Je n’ai pas toujours adhéré à l’idée que Ouattara était un monstre froid. Mais ceux qui le présentent ainsi, ceux qui le trouvent sans cœur et ingrat, ceux qui comme l’ancien président Thabo Mbeki qui ne ressentent que du dégoût pour Ouattara parce qu’il « est un homme qui n’a ni foi en l’honneur ni parole d’honneur » ont-ils totalement tort? Ma réponse est « non » et d’autres exemples, en plus de ce que Gbagbo fit pour Ouattara, pourront le démontrer aisément.
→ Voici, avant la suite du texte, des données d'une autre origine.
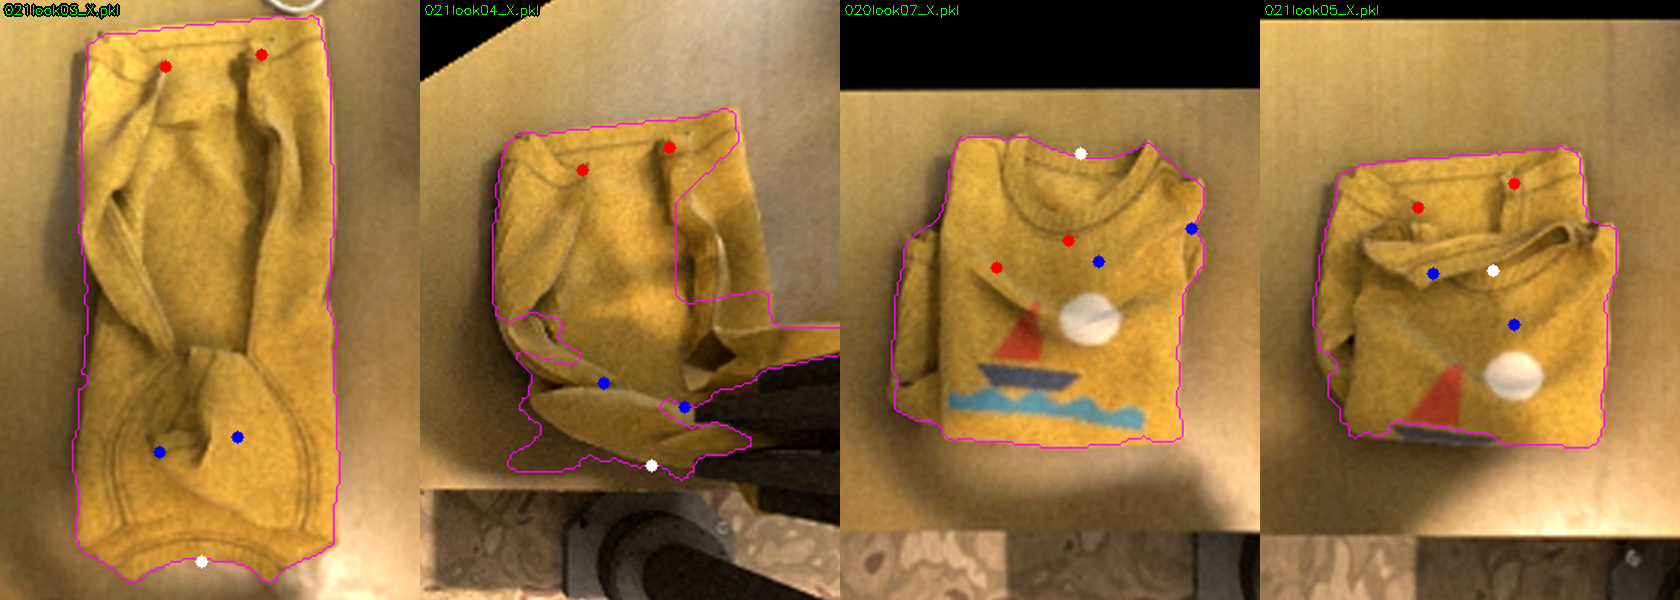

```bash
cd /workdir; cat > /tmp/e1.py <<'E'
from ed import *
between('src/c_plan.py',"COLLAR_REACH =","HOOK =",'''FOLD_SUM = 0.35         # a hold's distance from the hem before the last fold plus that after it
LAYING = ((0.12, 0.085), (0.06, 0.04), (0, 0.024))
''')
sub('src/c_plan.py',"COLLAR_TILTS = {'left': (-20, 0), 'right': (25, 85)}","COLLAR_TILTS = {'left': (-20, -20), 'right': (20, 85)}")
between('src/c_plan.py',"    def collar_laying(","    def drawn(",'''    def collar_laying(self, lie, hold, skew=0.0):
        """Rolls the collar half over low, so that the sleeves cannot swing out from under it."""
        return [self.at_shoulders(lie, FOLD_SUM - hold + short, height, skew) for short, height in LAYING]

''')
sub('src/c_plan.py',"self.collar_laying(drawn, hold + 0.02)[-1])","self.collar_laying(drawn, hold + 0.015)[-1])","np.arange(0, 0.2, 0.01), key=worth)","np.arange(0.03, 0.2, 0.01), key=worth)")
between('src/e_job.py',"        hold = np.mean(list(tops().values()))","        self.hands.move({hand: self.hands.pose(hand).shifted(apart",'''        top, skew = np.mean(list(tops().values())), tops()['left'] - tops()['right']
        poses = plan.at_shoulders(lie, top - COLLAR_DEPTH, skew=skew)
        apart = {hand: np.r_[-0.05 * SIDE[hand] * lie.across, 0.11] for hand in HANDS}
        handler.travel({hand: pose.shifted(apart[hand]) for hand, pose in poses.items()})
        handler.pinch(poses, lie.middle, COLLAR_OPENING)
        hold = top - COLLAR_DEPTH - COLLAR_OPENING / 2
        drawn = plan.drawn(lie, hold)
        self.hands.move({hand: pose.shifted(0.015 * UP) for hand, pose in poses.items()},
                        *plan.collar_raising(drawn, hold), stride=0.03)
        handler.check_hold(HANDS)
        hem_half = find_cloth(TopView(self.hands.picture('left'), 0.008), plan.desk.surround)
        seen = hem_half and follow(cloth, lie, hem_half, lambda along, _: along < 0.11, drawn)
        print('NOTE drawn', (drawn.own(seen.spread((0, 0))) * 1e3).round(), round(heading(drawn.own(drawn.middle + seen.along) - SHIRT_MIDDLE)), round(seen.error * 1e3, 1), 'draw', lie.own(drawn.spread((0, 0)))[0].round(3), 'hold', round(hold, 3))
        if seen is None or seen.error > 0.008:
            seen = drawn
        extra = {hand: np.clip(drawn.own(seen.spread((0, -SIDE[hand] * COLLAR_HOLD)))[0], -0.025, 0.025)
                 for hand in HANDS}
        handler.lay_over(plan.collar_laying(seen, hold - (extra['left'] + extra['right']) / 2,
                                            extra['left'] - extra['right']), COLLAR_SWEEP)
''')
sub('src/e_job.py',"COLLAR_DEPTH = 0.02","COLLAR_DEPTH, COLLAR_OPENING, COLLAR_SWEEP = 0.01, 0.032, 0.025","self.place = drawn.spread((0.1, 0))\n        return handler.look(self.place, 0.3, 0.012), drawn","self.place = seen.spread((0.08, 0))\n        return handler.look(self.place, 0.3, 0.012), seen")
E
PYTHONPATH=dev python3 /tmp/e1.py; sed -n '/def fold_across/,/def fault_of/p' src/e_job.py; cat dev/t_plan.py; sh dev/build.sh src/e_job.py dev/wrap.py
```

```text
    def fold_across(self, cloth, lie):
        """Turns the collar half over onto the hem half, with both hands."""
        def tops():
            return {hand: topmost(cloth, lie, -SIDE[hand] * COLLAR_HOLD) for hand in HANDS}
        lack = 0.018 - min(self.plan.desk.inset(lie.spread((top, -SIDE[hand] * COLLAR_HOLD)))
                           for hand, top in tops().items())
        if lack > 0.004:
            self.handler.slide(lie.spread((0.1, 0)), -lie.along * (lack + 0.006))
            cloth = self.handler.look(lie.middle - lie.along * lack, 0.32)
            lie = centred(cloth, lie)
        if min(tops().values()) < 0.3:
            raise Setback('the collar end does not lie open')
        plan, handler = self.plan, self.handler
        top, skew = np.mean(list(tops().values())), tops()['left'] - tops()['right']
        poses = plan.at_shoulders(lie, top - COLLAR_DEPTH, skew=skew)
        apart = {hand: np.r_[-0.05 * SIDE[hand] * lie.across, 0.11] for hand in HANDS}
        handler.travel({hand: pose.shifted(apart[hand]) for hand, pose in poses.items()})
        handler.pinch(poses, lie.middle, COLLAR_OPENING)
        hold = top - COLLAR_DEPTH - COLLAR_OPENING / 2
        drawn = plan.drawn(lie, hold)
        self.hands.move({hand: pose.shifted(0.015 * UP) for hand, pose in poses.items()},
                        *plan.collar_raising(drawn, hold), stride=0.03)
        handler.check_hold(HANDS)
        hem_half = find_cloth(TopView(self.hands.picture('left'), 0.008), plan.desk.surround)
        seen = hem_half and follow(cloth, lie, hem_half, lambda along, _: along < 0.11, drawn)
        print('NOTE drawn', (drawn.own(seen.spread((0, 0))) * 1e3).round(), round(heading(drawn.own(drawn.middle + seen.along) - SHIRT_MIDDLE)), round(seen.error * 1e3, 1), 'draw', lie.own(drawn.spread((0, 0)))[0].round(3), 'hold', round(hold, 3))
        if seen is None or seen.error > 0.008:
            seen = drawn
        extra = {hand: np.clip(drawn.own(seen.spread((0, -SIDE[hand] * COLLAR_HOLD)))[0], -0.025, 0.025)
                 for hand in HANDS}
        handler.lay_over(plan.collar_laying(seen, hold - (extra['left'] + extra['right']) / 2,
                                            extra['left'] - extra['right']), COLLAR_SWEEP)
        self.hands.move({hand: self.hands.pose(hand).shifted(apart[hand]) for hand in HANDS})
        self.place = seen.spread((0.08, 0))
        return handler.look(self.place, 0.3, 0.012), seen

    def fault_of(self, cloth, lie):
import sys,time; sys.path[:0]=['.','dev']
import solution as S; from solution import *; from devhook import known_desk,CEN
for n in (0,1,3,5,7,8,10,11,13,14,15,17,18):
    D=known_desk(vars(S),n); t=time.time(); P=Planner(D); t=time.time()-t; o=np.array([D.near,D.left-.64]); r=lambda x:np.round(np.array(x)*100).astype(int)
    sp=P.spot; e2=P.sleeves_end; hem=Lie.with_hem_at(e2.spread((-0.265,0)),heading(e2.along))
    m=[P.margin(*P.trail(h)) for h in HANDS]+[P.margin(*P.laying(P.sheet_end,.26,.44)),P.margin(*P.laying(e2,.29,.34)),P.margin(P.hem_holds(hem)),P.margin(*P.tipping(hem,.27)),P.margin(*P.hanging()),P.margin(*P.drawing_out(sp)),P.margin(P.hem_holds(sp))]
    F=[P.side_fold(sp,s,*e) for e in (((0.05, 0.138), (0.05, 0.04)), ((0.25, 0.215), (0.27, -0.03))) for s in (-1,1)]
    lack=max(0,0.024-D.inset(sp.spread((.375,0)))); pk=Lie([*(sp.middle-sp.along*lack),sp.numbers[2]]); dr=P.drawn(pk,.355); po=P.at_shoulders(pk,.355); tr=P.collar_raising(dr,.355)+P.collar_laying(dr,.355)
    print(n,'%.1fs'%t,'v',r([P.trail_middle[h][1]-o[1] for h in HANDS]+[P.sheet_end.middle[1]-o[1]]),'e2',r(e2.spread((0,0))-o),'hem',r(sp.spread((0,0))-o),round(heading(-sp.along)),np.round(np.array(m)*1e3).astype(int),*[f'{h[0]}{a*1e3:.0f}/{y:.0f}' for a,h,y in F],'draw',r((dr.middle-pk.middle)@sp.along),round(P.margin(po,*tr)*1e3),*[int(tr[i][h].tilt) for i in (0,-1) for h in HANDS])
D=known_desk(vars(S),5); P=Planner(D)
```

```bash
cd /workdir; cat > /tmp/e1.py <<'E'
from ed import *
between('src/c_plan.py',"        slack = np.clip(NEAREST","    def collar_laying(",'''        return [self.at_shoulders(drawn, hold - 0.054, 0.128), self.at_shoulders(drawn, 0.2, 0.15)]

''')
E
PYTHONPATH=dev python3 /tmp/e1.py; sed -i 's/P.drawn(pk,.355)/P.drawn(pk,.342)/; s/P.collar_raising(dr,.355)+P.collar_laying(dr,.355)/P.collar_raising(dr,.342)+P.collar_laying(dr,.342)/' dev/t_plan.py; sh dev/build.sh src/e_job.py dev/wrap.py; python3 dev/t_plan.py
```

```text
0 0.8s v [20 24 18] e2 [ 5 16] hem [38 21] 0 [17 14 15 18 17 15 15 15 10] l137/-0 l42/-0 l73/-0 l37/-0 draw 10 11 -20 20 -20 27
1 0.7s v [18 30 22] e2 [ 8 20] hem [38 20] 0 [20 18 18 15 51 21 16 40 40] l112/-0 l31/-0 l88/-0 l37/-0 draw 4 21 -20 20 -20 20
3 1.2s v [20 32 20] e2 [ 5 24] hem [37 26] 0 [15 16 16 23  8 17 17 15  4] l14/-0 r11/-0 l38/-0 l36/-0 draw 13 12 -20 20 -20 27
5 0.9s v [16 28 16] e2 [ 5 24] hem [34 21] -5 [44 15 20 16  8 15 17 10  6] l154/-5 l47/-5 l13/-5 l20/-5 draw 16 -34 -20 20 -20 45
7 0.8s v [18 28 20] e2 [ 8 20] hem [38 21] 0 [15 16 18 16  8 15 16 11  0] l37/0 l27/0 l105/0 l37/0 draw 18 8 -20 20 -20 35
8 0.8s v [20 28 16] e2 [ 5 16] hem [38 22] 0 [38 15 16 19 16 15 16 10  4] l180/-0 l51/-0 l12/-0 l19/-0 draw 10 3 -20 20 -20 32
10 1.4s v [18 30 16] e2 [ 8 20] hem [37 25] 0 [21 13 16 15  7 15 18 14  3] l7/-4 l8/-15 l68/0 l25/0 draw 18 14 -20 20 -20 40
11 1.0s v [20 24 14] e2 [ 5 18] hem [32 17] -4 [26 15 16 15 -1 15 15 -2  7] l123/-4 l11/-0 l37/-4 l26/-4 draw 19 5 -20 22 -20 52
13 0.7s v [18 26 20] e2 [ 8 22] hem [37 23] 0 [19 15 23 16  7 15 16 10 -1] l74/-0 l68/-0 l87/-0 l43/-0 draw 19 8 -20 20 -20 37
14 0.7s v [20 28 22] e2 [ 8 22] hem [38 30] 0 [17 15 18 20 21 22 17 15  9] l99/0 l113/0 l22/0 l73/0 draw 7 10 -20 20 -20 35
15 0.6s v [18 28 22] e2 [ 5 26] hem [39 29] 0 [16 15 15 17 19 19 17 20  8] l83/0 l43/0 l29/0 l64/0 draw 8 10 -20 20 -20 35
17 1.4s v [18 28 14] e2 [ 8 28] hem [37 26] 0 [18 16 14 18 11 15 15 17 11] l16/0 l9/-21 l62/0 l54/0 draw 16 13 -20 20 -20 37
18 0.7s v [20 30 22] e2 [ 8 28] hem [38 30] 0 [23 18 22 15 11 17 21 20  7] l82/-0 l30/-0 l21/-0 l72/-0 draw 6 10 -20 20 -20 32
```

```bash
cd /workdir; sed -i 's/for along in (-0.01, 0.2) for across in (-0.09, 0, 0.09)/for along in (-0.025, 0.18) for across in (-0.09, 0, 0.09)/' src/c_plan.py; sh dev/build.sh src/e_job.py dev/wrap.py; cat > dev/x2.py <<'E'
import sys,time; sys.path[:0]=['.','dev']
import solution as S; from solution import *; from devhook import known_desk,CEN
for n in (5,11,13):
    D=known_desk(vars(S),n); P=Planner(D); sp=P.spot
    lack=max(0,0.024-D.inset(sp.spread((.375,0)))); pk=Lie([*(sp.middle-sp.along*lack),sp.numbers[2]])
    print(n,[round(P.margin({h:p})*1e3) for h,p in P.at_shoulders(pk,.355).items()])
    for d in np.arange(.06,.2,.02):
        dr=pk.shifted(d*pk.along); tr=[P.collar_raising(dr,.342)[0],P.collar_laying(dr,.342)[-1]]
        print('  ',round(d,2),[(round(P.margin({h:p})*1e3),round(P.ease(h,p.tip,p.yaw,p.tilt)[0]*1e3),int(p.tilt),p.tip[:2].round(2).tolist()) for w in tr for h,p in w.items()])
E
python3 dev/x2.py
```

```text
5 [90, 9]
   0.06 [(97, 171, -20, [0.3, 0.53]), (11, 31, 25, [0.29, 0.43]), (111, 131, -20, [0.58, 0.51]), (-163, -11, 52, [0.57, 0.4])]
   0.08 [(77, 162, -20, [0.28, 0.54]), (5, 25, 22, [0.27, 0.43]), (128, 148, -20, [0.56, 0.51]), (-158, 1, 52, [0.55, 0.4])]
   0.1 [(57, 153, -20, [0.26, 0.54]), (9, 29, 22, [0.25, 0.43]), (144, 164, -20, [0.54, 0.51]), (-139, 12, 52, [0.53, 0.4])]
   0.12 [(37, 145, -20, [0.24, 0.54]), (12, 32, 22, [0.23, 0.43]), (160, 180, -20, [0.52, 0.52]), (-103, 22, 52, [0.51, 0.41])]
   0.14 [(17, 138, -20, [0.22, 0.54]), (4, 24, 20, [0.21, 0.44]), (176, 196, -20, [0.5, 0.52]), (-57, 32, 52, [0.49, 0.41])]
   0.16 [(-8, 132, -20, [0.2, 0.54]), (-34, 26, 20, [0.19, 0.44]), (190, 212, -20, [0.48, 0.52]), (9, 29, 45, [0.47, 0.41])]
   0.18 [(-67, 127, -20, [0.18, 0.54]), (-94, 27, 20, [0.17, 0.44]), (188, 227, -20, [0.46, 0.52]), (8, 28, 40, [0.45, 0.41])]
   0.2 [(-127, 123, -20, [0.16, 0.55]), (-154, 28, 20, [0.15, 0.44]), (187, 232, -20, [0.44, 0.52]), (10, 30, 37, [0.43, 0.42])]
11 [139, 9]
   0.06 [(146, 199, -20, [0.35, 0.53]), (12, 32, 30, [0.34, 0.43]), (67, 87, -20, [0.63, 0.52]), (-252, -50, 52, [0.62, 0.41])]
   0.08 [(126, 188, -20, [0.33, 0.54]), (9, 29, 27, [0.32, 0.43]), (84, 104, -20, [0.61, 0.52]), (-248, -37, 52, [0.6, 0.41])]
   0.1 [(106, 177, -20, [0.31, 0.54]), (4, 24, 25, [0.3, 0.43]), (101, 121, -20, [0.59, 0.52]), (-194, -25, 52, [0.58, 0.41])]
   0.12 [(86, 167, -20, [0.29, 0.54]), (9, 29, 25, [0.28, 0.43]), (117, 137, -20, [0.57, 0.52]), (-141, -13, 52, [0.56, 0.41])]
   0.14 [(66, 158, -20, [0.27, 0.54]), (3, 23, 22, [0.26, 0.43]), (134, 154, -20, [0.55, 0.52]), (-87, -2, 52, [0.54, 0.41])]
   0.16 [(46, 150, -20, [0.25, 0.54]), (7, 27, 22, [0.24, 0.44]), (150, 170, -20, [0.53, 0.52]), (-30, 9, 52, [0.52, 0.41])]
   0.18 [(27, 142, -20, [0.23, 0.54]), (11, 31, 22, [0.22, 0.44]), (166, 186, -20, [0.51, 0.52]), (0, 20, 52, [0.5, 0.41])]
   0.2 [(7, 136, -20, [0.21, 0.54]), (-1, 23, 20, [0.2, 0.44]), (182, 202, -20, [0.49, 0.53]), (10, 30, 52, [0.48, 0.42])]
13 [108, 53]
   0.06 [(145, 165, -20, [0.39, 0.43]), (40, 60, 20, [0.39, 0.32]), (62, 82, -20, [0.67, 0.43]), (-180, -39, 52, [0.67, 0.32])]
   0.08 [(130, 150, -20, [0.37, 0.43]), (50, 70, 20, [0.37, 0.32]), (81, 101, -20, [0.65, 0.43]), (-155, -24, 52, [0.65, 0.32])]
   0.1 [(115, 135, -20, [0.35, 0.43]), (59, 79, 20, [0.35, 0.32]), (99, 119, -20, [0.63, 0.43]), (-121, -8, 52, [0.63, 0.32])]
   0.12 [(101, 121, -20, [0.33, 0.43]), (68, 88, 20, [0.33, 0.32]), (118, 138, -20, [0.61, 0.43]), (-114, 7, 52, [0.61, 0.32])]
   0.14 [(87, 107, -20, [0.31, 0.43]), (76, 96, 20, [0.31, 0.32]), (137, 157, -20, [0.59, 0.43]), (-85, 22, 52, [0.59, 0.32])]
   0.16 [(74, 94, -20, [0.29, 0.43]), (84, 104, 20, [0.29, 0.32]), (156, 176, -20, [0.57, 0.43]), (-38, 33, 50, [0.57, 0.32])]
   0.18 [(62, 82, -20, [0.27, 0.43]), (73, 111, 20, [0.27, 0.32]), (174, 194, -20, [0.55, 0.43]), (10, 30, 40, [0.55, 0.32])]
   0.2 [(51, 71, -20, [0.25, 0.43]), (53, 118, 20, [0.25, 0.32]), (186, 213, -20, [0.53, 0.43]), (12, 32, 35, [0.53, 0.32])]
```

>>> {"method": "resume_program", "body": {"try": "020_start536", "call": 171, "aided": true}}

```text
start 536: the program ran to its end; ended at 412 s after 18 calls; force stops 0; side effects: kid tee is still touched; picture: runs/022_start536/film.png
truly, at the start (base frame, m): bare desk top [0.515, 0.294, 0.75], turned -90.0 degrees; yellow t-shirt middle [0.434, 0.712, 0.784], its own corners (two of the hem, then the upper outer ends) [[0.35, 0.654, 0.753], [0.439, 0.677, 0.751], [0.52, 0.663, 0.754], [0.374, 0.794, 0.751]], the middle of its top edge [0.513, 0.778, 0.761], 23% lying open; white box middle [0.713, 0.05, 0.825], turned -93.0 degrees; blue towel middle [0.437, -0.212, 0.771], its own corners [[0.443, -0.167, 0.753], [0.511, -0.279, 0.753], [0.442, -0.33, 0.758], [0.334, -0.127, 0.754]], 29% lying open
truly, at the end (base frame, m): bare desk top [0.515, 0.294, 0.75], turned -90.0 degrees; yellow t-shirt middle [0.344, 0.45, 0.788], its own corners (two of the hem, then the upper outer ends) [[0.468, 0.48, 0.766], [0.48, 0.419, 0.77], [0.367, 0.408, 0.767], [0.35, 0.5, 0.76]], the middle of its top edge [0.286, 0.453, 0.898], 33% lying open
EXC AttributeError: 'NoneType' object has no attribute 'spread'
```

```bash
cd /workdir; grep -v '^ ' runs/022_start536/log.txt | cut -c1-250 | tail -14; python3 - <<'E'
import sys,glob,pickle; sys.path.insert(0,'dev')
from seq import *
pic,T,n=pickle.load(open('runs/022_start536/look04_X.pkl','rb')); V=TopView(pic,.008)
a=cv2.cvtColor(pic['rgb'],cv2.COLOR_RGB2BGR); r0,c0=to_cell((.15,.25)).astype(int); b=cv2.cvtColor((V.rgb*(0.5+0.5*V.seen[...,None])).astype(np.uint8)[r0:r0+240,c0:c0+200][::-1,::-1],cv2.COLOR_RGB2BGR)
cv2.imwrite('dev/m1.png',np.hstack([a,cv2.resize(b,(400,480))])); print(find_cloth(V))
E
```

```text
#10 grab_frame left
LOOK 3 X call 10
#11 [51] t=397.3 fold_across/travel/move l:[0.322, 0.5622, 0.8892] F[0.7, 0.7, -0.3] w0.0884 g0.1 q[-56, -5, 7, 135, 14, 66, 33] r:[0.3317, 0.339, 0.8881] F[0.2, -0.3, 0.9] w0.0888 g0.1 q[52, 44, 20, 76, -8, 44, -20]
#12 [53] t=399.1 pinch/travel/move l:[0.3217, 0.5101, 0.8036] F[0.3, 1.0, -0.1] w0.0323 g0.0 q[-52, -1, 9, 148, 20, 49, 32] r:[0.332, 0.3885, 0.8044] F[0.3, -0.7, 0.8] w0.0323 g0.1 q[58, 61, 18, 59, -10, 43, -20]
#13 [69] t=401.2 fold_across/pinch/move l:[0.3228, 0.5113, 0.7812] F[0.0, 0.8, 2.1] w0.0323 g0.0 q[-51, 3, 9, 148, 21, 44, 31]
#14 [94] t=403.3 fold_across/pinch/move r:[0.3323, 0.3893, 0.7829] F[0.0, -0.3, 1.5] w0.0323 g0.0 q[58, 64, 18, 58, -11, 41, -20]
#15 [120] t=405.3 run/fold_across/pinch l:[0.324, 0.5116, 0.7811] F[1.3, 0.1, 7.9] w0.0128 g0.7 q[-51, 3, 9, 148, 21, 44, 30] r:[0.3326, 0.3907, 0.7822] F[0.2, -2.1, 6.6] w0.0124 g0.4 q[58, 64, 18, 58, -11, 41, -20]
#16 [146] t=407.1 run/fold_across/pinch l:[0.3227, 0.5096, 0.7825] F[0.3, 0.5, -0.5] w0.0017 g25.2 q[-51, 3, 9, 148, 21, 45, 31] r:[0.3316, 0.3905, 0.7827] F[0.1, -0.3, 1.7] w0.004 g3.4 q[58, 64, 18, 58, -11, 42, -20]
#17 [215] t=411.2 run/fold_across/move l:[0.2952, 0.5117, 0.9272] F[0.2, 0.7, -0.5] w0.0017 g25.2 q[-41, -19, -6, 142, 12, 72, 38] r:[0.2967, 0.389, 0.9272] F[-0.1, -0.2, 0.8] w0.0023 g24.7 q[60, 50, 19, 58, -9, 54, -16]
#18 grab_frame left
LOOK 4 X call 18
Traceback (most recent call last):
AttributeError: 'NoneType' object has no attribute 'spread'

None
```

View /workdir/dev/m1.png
Le président du Rdr n’a-t-il pas tenté de renverser les dirigeants des pays voisins (Burkina, Mali, Niger) qui l’avaient soutenu avant son arrivée au pouvoir parce qu’ils le prenaient pour un des leurs (dioula et musulman)? Guillaume Soro, qui donna sa poitrine et revendiqua la paternité de la rébellion pour ne pas compromettre Ouattara, qu’est-il devenu? Où se trouve-t-il aujourd’hui ? Certains de ses partisans ne sont-ils pas en prison ou en exil? Son parti, Générations et peuples solidaires (Gps), n’a-t-il pas été dissous?
Frédéric Fernand Guirma fut le premier ambassadeur de la Haute-Volta aux États-Unis (1960-1963). Avant son décès (le 9 janvier 2024), il témoigna qu’il donna par sa secrétaire $400 à chacun des quatre étudiants voltaïques qui avaient bénéficié d’une bourse américaine parce que le gouvernement voltaïque n’avait rien prévu pour eux. Alassane Ouattara et Arba Diallo faisaient partie de ces quatre étudiants. Guirma raconte que Ouattara non seulement alla s’inscrire au consulat de la Côte d’Ivoire mais disparut complètement de la circulation. Guirma ne le reverra que longtemps plus tard. Quant à Houphouët, de là où il se trouve maintenant, il pourrait ajouter : « Il n’a pas été capable de respecter l’engagement pris devant moi, à savoir ne jamais se mêler de la politique ivoirienne. S’il avait pensé à ce que j’ai fait pour lui (le faire nommer gouverneur de la Bceao, poste qui revient à la Côte d’Ivoire), il n’aurait pas maltraité les Ivoiriens de la sorte. Beaucoup de cadres bien formés par l’État m’ont prématurément rejoint dans l’autre monde. Mais j’ai foi que ceux qui sont encore en vie peuvent sauver le pays et le reprendre. Pour ce faire, ils ont besoin de se mettre ensemble. Seule l’union peut les aider à mettre fin à ce cauchemar qui a commencé en 1993. »
De même qu’il n’y pas de politique sans éthique, de la même manière une politique où on terrorise et contrôle le peuple, où on sacrifie des vies humaines tout en construisant des ponts et des routes, n’a pas de sens.
Faire de la politique, ce n’est pas cesser d’être humain.